Gerard frowned again and genuinely looked like he didn’t want to be there any longer, no matter what Lin’s mother had done to persuade him, aside from paying his considerable fee.

“Okay, Lin, but before we end the session for today, I’d like to ask you one question.”

“I can’t stop you,” Lin said, looking into the growing darkness that she saw in all corners of her room now. She decided to concentrate on it. She would not be afraid.

It was in the middle of the day and outside a new magnesium white layer of snow covered the park-like lawns around the Christakis mansion. But that didn’t matter to the darkness …

But Gerard Lithgow’s final question stopped Lin’s attempt to escape into the darkness.  

Lin felt herself floating in the eternal twilight, only she could see, looking down at the white of the lawn, thinking about what it would feel like to lie down in the white cold, and then … she was pulled back by the question. The only question she really feared.

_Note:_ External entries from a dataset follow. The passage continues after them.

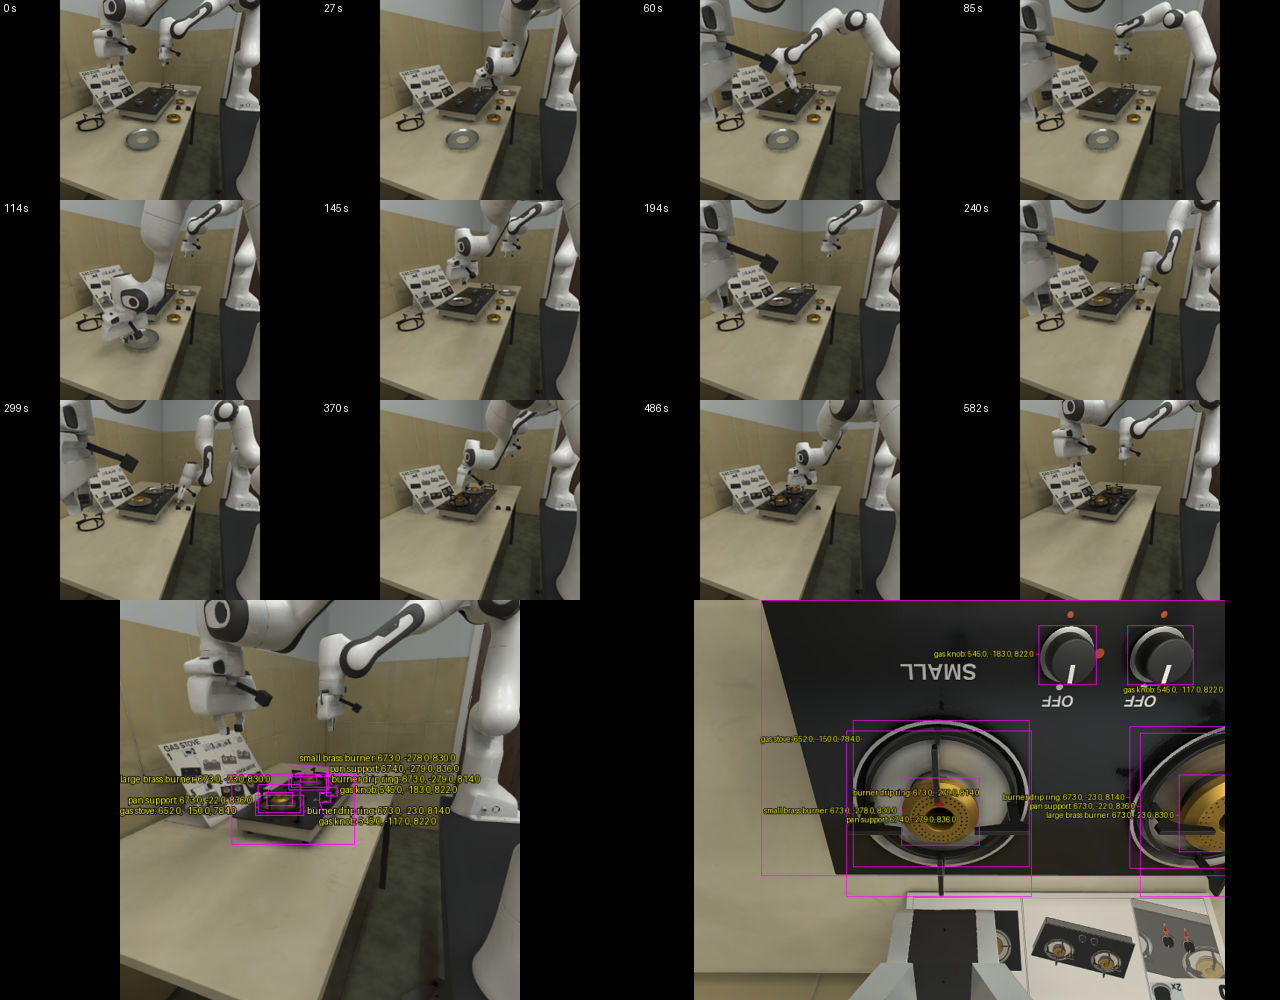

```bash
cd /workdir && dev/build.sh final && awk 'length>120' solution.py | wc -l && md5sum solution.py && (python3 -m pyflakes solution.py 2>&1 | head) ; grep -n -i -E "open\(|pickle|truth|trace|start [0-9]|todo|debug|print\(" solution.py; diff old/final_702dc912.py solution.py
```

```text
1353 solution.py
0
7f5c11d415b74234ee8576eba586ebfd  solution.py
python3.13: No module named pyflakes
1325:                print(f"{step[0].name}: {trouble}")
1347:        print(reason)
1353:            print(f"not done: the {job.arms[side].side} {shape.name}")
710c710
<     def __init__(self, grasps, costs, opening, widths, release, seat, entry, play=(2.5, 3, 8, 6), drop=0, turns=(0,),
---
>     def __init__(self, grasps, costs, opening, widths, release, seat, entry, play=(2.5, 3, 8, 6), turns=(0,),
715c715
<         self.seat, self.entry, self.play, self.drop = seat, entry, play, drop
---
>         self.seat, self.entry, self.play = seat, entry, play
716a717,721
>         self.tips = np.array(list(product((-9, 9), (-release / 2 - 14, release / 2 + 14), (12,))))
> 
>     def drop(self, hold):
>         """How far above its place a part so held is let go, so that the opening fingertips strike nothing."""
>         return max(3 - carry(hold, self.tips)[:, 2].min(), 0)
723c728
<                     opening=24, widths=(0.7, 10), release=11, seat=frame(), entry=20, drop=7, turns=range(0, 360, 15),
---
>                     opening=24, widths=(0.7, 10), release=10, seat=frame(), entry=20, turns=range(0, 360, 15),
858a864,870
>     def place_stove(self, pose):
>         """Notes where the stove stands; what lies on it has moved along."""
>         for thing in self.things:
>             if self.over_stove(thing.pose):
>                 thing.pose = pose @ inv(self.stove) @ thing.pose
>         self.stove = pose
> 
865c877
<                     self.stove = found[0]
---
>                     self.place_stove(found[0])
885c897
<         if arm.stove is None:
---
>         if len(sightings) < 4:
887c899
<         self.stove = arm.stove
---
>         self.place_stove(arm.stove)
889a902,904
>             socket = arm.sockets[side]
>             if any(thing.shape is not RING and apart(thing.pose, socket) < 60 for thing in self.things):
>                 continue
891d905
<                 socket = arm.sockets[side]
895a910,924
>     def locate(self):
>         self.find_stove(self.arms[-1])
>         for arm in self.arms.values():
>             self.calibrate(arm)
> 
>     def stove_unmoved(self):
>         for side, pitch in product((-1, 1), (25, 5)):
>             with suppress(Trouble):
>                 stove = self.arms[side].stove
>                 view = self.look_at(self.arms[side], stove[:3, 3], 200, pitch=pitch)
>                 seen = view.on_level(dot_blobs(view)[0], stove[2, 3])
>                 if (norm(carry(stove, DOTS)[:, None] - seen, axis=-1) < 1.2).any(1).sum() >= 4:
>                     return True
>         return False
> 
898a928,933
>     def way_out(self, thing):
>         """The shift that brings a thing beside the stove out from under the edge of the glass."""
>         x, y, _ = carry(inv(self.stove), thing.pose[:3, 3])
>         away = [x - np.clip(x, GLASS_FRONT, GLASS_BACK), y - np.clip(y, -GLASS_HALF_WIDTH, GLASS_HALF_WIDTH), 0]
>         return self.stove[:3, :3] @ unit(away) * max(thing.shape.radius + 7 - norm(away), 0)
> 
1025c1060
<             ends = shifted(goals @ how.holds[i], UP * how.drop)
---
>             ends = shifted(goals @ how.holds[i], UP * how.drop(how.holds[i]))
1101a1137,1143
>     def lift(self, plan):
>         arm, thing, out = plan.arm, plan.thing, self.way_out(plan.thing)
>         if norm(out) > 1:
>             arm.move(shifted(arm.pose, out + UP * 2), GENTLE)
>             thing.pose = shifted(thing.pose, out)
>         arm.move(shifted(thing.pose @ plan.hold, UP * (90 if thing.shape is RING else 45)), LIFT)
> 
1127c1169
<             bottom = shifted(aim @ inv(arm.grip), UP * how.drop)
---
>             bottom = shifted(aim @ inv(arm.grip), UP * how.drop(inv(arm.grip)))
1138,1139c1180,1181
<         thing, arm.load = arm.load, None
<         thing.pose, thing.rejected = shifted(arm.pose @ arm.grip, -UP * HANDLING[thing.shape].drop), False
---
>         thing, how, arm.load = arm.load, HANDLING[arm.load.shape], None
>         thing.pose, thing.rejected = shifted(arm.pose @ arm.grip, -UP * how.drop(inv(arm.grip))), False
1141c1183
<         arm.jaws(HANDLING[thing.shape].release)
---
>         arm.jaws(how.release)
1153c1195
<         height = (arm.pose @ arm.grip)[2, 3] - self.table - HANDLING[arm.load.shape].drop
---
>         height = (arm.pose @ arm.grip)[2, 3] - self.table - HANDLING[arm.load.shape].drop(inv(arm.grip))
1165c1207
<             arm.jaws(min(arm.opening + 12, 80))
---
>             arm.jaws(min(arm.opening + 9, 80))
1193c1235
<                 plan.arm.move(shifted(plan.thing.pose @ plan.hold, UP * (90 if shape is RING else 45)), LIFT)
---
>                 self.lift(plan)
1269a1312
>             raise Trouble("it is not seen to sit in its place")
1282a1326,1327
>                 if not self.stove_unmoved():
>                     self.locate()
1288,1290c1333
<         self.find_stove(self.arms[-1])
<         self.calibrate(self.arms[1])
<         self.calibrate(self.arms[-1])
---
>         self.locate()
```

“Lin, is there one thing—or person—who makes you feel worth something?”

Lin swallowed.

“Carrie,” she whispered.

Gerard nodded, picking up her pad again. “We’ve talked about her before. She is very important to you.”

“She is,” Lin said, her voice still faint. “I would do anything for her, only I can’t.”

“Why not?”

“She doesn’t want … well, I have money, you see …”

“She doesn’t want money from you? Gifts?”

“She is poor,” Lin said, “dirt-poor, in fact. But too proud.” Lin smiled. “I love that about her.”

“What have you been trying to do for Carrie?” the doc asked, formulating every word with precision.

“I’ve been trying to help her not become a loser, like me.”


Lin stood up. “She feels like me, but for reasons that can be dealt with. She is talented—she draws. She has a good heart. And she is not rotten inside like me.”

“Don’t say that.”

“I just did.” Lin looked coldly at the doctor. “Is this all for today?”

“I guess it is,” Gerard sighed and stood up, too. He picked up his attaché case, which had been left on Lin’s bed, and then he put the notepad in it and closed it. “If you want, I will come by next Saturday, but …”

“But what?” Lin stood rigidly watching the doctor. She wanted Gerard to disappear in the darkness. That would hurt her mother, too. 

And he would never come back from that darkness. Only Lin had been able to. So far.

“Are you trying to prevent Carrie from becoming a ‘loser’—by playing match-maker between her and Lars Anestad?” Gerard posed the question as if he had just remembered to ask what Lin might have for lunch.

“Get out,” Lin said. “And never come back.”